Мышление деталями обусловлено для восточноевропейского автора неверием в универсальные принципы, а само это неверие является не результатом сознательного выбора в пользу сенсуализма, а продуктом жесткого исторического принуждения. В истории этого региона смена универсальных истин происходила в XX веке столь часто, что продолжать верить в какую-то одну из них ближе к концу столетия можно было, лишь отключив рассудок. Достоверность частностей перебивала здесь любую общую идею, и даже традиционно последняя истина, истина бога, дискредитированная, впрочем, еще у Ницше, в этих краях была запрещена официально.
Рассказ в этих условиях всегда приходится начинать заново, начинать с подробностей и чувственных данных, пытаясь вытянуть их к смыслу событий, который всегда, таким образом, останется частным: «Я не могу признать за его историей право на исключительную правдивость, – пишет у Надаша Кристиан, – ведь наряду с его историей существует еще и моя. Жизненный материал обеих наших историй был идентичен, но двигались мы в этом материале в несовпадающих направлениях. А потому из трех его безобидных утверждений первое с точки зрения моей истории представляется мне излишне поверхностным, второе – совершенно ошибочным, а третье – таким эмоциональным искажением, которое просто не соответствует действительности» (с. 676).
Именно через это невозможное многоголосье пытается сложиться понимание свершившегося в Восточной Европе на протяжении XX века. Факты как будто общеизвестны, но смысл из них образуется только тогда, когда их неустанная личная проработка («стриг и поливал, стриг и поливал») приведет поле национальной и региональной исторической памяти к состоянию английского газона, которое принято характеризовать словом agreeable. Тогда и можно будет снова рассказывать истории – про любовь, выпивку и превратности судьбы.
Чтобы это стало возможно, требуется отнюдь не страсть к легковесным обобщениям о сущности европейской культуры, которой страдал мой рижский собеседник в начале этого текста, а высокий уровень рефлективности, некоторая привычка к обдумыванию и обсуждению вещей и их взаимосвязей. «Способность к рефлективности, проявляясь на культурном уровне, приводит к формированию такого коллективного самосознания, которое каждый индивид усваивает даже в том случае, если не имеет ни малейшего понятия об источниках усвоенного рефлективного знания. <…> В великих культурах, обладающих собственной философией, <…> выработаны устойчивые структуры, которыми каждый пользуется, как ножом и вилкой»[18]. Чем, собственно, и занимается не отличающийся особой личной рефлективностью Тибор Фишер. «Надежная традиция немецкого любомудрия в таких случаях просто незаменима»[19] – вторит Надашу другой венгерский писатель, Петер Эстерхази.

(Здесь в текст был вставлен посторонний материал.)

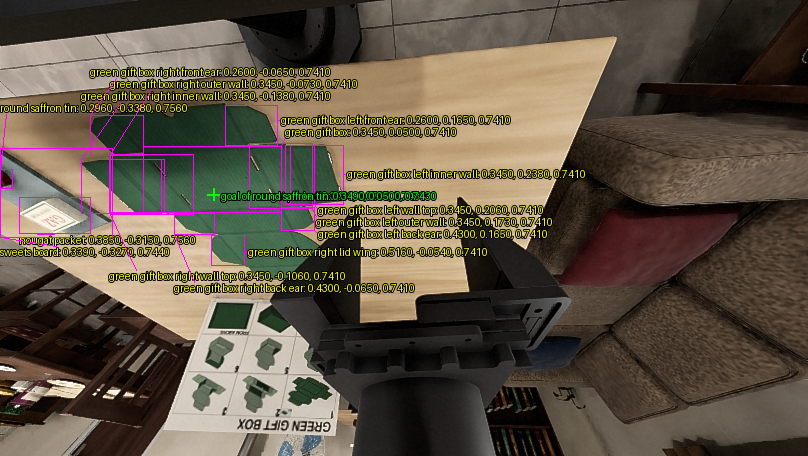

Пройдет почти тридцать лет после публикации «Книги воспоминаний», и именно Эстерхази придется преподать дилемму одиноких героев Надаша в национальном масштабе. Рассказав правдивую историю своей эмблематической для венгерской истории семьи в романе «Harmonia caelestis» – историю точную в том, что она «не приукрашивает, не ретуширует семью, не делает из отца жертву», он сразу же по завершении работы обнаружит, что рассказал не всю правду. «Но история – это история не только твоей семьи, но и моей. А где же история моей семьи?» – этот резонный вопрос воображаемого читателя, воспроизводящий в укороченном виде слова Кристиана, получает документальное подкрепление. Эстерхази обнаруживает, что его отец – любимый, страдающий, преисполненный достоинства и униженный народно-демократической жизнью граф – это в то же время не его отец, потому что его реальный отец был осведомителем органов венгерской госбезопасности. А тот, о котором он написал свой семейный роман, конечно же, не был.
Эстерхази напишет тогда вторую книгу, «Исправленное издание» – историю вербовки и оперативной работы своего отца, составленную по архивам госбезопасности, и одним из героев этой истории станет Петер Надаш: «Ну почему стукачом оказался не отец Месёя или Надаша, уж они описали бы все это гораздо точнее?!»[20] Или: «Я представляю себе, как взялся бы за это Надаш, взял бы в руки, как некий предмет, разглядел бы его со всех сторон, описал бы и, главное, сделал бы должные выводы. Это был бы очень личный и достоверный отчет, но при этом самого автора мы бы не видели»[21].
Эстерхази прав: автор в «Книге воспоминаний» – при всей интимности изложенного в ней – почти невидим. Потому что в этой задумчивой эротической прозе говорят как раз голоса того национального диалога, об отсутствии которого в своей стране, в своем регионе и едва ли не в целом мире так сожалеют венгерские интеллектуалы. Говорят о себе, о совершенных ими ошибках и предательствах, о своих отцах, их путаных жизнях и страшном конце. Говорят только то, что остро чувствуют, точно знают и что умеют связно рассказать.